Back in 2016, the Solus developers announced they were switching their operating system over to a rolling release. Solus 3 marks the third iteration since that announcement and, in such a short time, the Solus platform has come a long way. But for many, Solus 3 would be a first look into this particular take on the Linux operating system. With that in mind, I want to examine what Solus 3 offers that might entice the regular user away from their current operating system. You might be surprised when I say, “There’s plenty.”

This third release of Solus is an actual “release” and not a snapshot. What does that mean? The previous two releases of Solus were snapshots. Solus has actually moved away from the regular snapshot model found in rolling releases. With the standard rolling release, a new snapshot is posted at least every few days; from that snapshot an image can be created such that the difference between an installation and latest updates is never large. However, the developers have opted to use a hybrid approach to the rolling release. According to the Solus 3 release announcement, this offers “feature rich releases with explicit goals and technology enabling, along with the benefits of a curated rolling release operating system.”

Of course, no average user really cares if an operating system is a rolling release or a hybrid. From that particular perspective, what is more important is how well the platform works, how easy it is to use, and what it offers out of the box.

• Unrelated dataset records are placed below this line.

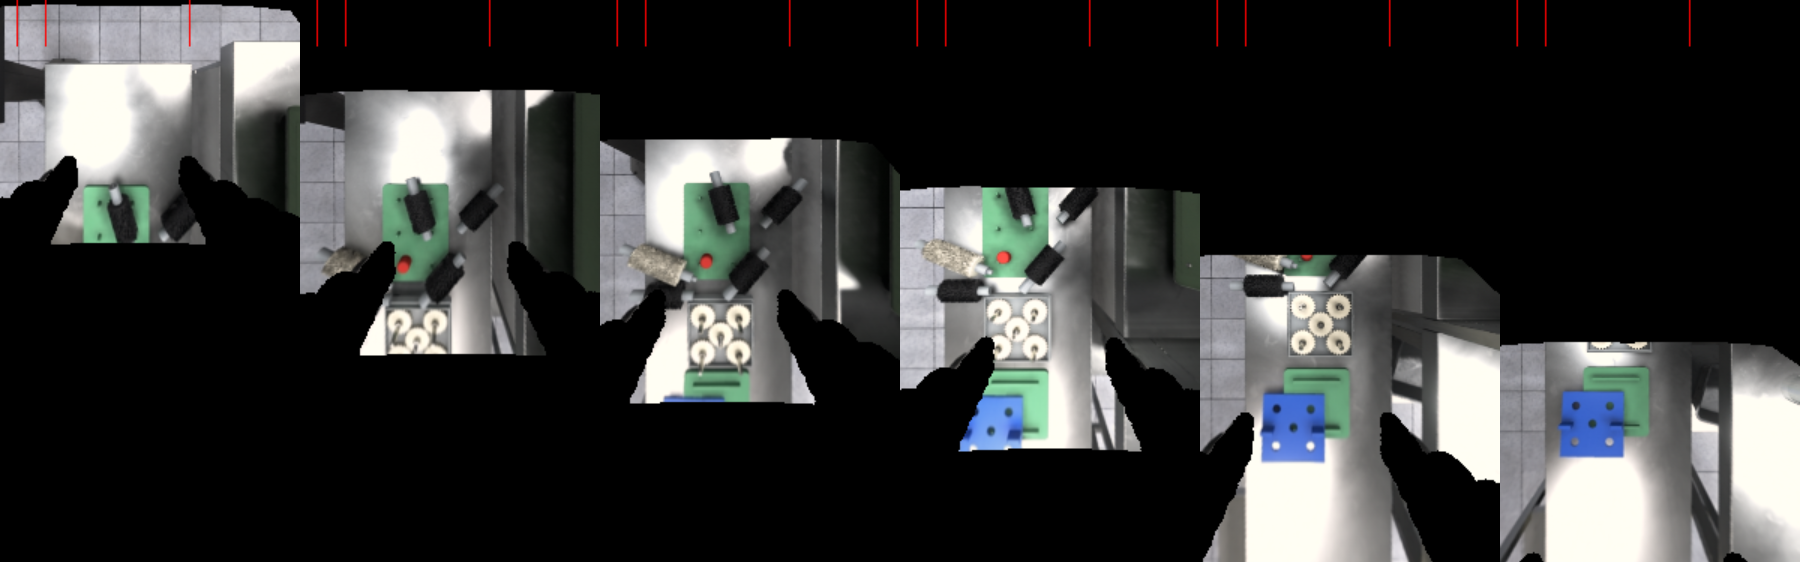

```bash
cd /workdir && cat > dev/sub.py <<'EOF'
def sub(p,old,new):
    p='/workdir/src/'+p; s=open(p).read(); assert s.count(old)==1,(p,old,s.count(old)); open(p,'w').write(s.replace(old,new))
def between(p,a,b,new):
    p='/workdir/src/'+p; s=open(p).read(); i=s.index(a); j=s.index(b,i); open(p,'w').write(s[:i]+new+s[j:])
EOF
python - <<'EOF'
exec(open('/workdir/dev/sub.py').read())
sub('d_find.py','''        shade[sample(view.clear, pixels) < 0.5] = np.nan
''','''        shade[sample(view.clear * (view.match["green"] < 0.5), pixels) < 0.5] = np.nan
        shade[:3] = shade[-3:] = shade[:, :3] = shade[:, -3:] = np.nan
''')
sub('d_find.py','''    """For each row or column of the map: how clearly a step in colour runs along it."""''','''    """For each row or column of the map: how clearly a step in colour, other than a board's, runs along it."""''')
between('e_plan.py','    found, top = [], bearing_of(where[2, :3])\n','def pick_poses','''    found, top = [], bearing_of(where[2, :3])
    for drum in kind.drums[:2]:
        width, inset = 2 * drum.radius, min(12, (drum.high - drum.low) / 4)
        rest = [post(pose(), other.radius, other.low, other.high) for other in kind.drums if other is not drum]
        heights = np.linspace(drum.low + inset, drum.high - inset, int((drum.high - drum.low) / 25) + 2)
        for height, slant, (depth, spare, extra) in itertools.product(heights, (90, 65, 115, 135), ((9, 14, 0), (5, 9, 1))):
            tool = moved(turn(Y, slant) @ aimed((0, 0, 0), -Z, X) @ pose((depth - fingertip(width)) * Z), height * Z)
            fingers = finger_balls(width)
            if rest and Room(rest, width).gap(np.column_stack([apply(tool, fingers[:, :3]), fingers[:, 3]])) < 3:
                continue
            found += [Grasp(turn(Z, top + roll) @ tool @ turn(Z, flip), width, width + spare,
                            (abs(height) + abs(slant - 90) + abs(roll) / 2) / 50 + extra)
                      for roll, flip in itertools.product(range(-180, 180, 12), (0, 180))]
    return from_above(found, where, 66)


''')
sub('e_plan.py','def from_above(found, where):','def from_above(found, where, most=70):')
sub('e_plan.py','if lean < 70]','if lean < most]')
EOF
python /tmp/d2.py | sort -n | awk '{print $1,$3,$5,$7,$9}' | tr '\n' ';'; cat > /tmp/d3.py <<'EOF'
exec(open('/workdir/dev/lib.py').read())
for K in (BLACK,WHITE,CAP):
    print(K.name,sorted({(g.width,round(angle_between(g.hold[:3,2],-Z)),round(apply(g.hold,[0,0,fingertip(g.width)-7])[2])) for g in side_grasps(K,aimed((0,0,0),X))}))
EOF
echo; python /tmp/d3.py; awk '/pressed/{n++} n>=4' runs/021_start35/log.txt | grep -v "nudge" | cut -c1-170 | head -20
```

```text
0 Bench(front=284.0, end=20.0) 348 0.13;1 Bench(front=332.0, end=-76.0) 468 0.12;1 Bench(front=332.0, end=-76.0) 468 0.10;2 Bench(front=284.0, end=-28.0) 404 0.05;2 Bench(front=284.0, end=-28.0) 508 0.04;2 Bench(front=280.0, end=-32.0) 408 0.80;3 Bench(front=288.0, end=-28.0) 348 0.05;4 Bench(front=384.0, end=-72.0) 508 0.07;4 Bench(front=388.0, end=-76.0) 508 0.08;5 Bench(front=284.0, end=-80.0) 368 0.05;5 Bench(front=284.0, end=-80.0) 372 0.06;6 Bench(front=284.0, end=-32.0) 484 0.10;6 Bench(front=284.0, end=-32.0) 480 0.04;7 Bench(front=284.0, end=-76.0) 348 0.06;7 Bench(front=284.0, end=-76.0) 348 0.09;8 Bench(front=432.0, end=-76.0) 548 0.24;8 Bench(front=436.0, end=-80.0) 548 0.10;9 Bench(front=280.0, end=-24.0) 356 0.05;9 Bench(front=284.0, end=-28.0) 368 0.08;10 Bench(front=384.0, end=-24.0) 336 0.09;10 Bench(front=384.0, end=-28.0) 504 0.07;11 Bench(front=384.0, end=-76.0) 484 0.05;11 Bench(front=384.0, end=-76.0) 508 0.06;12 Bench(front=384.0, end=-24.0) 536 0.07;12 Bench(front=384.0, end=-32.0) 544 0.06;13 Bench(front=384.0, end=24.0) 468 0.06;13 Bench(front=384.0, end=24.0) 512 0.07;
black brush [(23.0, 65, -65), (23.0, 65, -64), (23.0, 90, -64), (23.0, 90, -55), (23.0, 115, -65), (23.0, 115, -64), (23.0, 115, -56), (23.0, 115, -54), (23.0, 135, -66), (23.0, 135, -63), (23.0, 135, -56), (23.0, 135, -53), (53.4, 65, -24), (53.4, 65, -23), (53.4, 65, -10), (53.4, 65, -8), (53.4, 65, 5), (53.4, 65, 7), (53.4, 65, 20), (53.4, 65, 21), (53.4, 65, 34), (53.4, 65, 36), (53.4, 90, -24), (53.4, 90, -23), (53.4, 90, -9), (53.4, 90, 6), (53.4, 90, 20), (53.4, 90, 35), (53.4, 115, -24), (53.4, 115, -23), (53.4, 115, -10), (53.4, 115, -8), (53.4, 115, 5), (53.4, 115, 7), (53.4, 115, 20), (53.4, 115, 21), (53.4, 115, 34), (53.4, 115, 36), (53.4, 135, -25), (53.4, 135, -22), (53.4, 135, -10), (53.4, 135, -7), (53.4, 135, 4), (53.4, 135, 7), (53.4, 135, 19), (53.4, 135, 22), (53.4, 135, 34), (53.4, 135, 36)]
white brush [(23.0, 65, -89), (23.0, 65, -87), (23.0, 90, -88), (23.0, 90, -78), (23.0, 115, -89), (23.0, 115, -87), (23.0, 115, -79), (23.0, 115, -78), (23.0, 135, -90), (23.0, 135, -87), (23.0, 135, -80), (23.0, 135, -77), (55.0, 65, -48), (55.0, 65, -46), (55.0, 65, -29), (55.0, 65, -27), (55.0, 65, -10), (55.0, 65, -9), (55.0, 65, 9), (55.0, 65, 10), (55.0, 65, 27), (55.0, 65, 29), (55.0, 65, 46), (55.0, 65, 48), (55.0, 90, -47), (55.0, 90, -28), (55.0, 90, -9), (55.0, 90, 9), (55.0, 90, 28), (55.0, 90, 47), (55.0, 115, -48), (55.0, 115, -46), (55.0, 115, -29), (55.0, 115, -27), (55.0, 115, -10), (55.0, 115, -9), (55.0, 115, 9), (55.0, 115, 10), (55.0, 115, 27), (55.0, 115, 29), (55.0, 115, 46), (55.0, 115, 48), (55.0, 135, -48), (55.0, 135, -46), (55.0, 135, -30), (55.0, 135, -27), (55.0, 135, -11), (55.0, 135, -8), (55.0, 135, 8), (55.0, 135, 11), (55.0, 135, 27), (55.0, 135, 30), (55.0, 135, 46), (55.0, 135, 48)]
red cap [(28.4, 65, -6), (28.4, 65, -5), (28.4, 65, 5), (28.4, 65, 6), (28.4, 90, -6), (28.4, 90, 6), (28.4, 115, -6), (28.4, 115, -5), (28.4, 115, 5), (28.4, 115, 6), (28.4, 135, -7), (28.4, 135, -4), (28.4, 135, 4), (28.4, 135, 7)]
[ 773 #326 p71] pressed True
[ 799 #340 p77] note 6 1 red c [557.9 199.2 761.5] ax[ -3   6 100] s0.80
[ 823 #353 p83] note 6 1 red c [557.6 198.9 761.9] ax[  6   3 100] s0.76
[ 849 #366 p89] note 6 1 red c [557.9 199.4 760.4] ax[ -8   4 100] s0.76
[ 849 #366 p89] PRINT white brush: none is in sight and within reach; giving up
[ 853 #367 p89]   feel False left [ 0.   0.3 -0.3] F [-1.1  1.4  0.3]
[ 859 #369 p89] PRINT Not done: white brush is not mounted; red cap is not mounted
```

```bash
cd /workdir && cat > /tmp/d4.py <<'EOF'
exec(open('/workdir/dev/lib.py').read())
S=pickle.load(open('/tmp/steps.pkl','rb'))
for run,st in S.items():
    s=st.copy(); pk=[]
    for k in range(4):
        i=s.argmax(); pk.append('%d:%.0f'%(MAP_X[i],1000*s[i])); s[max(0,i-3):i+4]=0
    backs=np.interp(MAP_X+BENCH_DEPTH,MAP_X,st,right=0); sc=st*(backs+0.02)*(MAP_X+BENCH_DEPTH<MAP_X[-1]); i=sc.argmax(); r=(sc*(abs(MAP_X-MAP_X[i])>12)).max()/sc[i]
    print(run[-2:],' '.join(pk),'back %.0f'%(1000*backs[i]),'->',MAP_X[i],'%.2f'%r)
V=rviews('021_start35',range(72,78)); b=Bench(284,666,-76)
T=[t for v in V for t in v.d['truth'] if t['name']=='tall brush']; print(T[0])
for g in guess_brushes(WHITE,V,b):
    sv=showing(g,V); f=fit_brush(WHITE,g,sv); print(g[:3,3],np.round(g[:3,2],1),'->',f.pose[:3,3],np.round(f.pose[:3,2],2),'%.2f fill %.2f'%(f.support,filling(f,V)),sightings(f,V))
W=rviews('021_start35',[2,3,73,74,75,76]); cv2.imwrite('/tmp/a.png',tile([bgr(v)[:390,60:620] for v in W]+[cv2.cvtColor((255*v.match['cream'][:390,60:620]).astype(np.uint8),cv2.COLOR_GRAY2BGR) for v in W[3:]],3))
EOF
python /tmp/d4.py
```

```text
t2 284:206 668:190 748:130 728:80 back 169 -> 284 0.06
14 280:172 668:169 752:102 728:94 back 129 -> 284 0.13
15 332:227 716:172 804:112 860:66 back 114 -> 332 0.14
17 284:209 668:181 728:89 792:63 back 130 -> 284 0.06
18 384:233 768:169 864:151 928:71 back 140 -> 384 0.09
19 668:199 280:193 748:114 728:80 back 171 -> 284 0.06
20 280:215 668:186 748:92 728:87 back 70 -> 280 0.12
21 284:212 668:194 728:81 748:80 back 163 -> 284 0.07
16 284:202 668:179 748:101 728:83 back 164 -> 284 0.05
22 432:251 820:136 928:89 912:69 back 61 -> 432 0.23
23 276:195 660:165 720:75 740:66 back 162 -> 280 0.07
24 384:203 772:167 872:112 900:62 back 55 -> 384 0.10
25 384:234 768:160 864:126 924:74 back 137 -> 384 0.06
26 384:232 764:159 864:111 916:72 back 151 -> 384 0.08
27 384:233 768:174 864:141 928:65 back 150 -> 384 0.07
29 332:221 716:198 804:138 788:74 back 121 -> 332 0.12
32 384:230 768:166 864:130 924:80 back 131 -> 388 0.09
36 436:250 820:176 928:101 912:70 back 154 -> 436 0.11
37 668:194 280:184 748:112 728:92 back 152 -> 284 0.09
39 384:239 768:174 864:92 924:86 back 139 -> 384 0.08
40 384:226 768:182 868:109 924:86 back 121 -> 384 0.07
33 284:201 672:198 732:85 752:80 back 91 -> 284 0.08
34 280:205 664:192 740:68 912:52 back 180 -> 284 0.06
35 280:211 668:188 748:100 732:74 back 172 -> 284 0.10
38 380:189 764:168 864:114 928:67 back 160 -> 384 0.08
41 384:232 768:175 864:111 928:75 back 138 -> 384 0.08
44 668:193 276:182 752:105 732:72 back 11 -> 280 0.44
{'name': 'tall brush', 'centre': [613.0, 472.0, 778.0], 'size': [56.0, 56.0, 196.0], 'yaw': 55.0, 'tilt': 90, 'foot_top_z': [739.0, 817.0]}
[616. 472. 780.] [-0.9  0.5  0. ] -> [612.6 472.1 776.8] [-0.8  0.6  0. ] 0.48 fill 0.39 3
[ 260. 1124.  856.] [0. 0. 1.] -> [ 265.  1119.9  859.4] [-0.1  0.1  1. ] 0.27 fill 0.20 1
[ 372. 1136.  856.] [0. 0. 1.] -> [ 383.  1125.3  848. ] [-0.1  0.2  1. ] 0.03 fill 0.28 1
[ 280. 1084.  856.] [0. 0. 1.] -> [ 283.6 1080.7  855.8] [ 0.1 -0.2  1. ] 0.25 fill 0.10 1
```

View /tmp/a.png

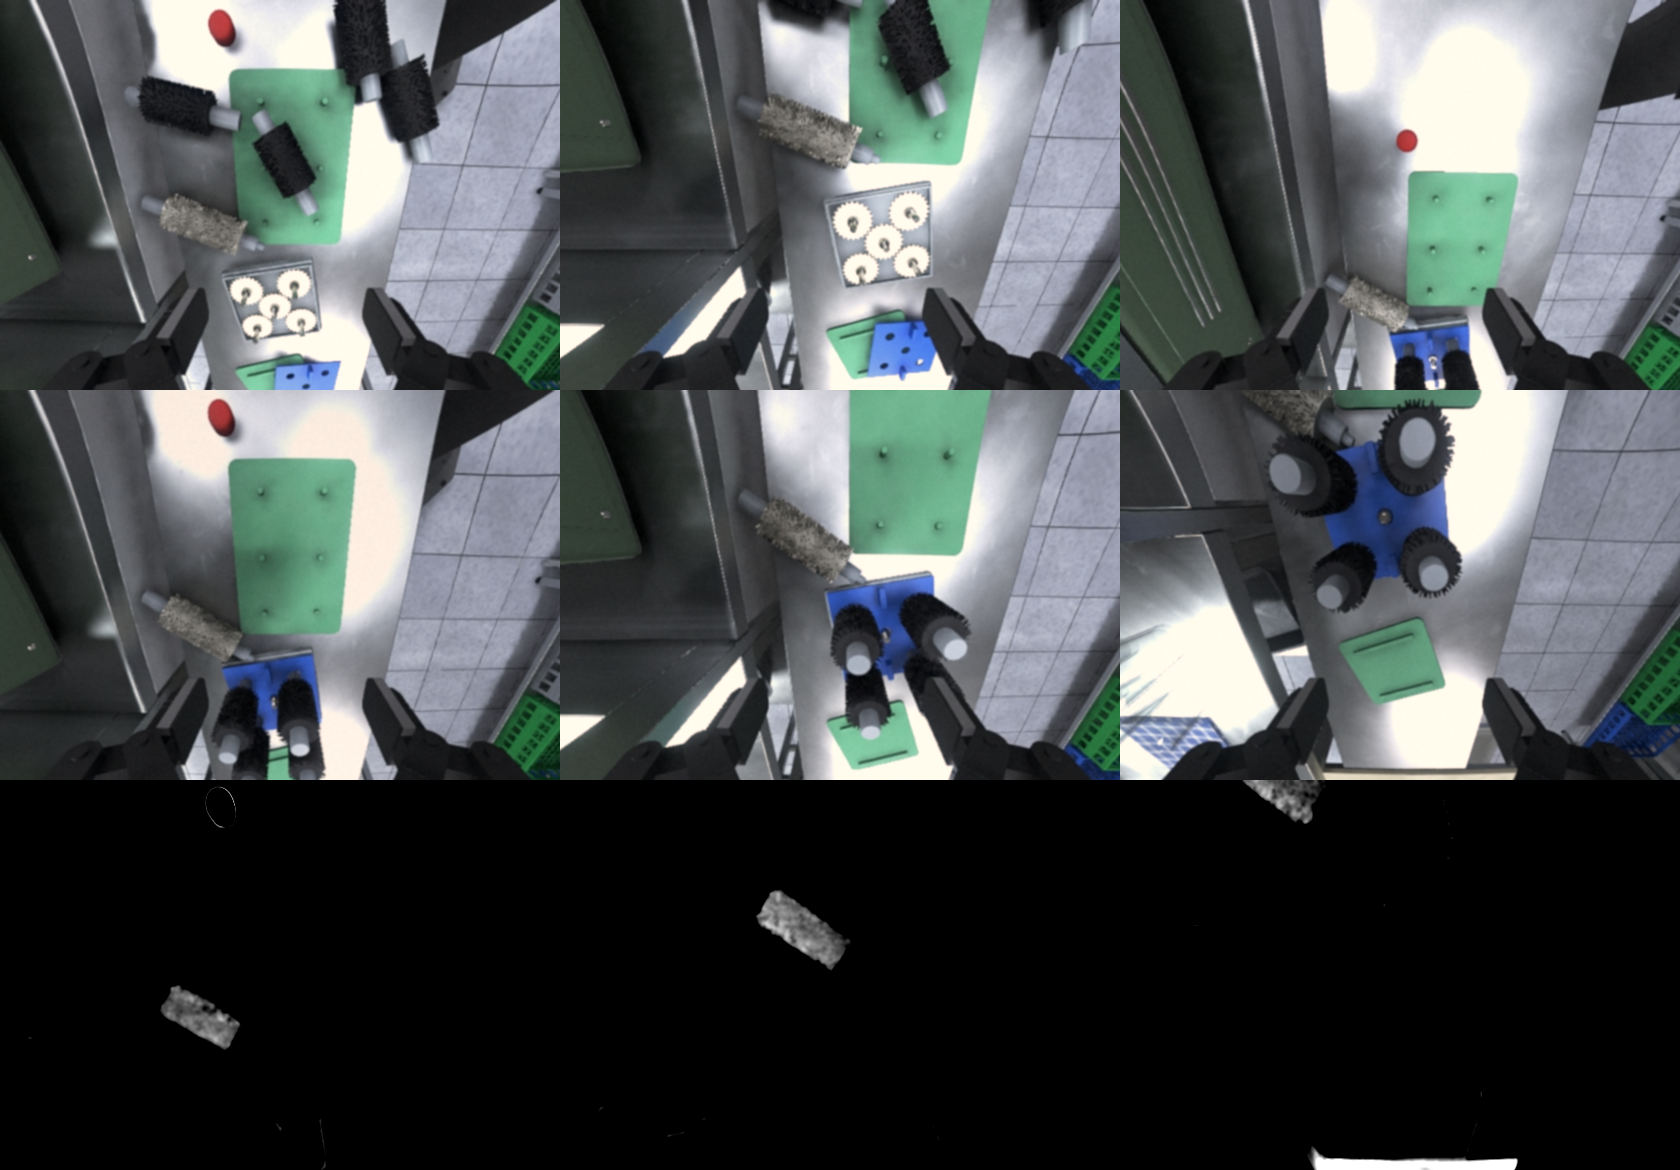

Let’s take a look at those three points to see just how well Solus 3 could serve even a new-to-Linux user.

What Solus 3 offers out of the box

On many levels, this is the most important point for first-time users. Why? Because there are many Linux distributions available that don’t meet the minimum needs, without having to tinker and add extra packages out of the box. This, however, is an area where Solus 3 really shines. Once installed, the average user will have everything they need to get their work done — and then some.

First off, Solus 3 features the Budgie desktop (Figure 1). Anyone that has ever used a PC desktop, since Windows XP, will be instantly at home. The standard features abound:

  • Task bar

  • Application menu (with search)

  • System tray

  • Notification center

  • Desktop icons

Figure 1: The Budgie desktop with application menu open.

Once users get beyond the desktop interface, they’ll find all the applications necessary to go about their days:

  • Firefox web browser (version 55.0.3)

  • LibreOffice office suite (version 5.4.0.3)

  • Thunderbird email client with Lightning calendar pre-installed (version 52.3.0)

  • Rhythmbox audio player (version 3.4.1)

  • GNOME MPV movie player (version 0.12)

  • GNOME Calendar (version 3.24.3)

  • GNOME Files file manager (version 3.24.2)

Do note, the above version numbers reflect a system update upon initial installation.

Solus 3 also includes a fairly straightforward Software Center tool — one that has a nifty trick up its sleeve. Unlike many Linux distributions, the Solus Software Center includes a Third Party section that doesn’t require the user to have to install added repositories to add the likes of Android Studio, Google Chrome, Insync, Skype, Spotify, Viber, WPS Office Suite, and more. All you have to to do is open up the Software Center, click Third Party, and find the third-party software you want to install (Figure 2).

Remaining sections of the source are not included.